The Academy is located in Beckley, West Virginia, on an 80 acre site near the Raleigh County Airport. The Academy complex consists of nine buildings: The Residence Hall, Administration Building, Classroom Building, Mine Machinery Laboratory Building, Publication Distribution Center, Gymnasium, Maintenance and Equipment Building, Mine Emergency Operations Building, Mine Rescue Station and Mine Simulation Laboratory.

Students are exposed to a variety of different disciplines in nine different laboratories: roof control, ground control, mine emergencies and rescue, ventilation, electrical systems, machinery, industrial hygiene, computer systems and underground mine simulation.

==History==
In a five-year period from 1906-1911, 13,228 miners were killed in U.S. coal mines. As a result, the Bureau of Mines was established by Congress on July 1, 1910, "to make diligent investigation of the methods of mining, especially in relation to the safety of miners and the appliances best adapted to prevent accidents."

In succeeding years, Congress passed other legislation designed to promote health and safety in the mines, including the 1966 Federal Metal and Nonmetallic Mine Safety Act (P.L. 89-577) and the Federal Coal Mine Health and Safety Act of 1969 (P.L. 91-173). The most recent regulatory legislation combined the coal and metal and nonmetal industries under one law--the Federal Mine Safety and Health Act of 1977. This act directed that "The National Mine Health and Safety Academy shall be...responsible for the training of mine safety and health inspectors, mining personnel, or other persons as the Secretaries of Labor and Interior shall designate.
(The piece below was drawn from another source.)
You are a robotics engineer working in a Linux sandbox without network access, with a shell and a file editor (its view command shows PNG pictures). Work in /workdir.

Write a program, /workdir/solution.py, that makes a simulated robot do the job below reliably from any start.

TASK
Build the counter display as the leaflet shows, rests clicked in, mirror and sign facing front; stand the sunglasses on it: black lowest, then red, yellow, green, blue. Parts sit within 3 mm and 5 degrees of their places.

In performing this function, the Academy shall have the authority to enter into cooperative educational and training agreements with educational institutions, State governments, labor organizations, and mine operators and related industries." It is through the training provisions of this legislation that the National Mine Health and Safety Academy functions.

In response to the mandates of the Coal Mine Health and Safety Act of 1969, on September 7, 1971, the Academy began inspector training in temporary facilities in Beckley, West Virginia. On August 17, 1976, the permanent facility, situated on 80 acre of land donated by the Raleigh County Airport Authority, opened its doors with an official dedication. Michael George Zabetakis was the first superintendent of the Academy.

On July 25, 1979, Public Law 96-38 transferred the activities and functions of the National Mine Health and Safety Academy from the Department of the Interior to the Department of Labor.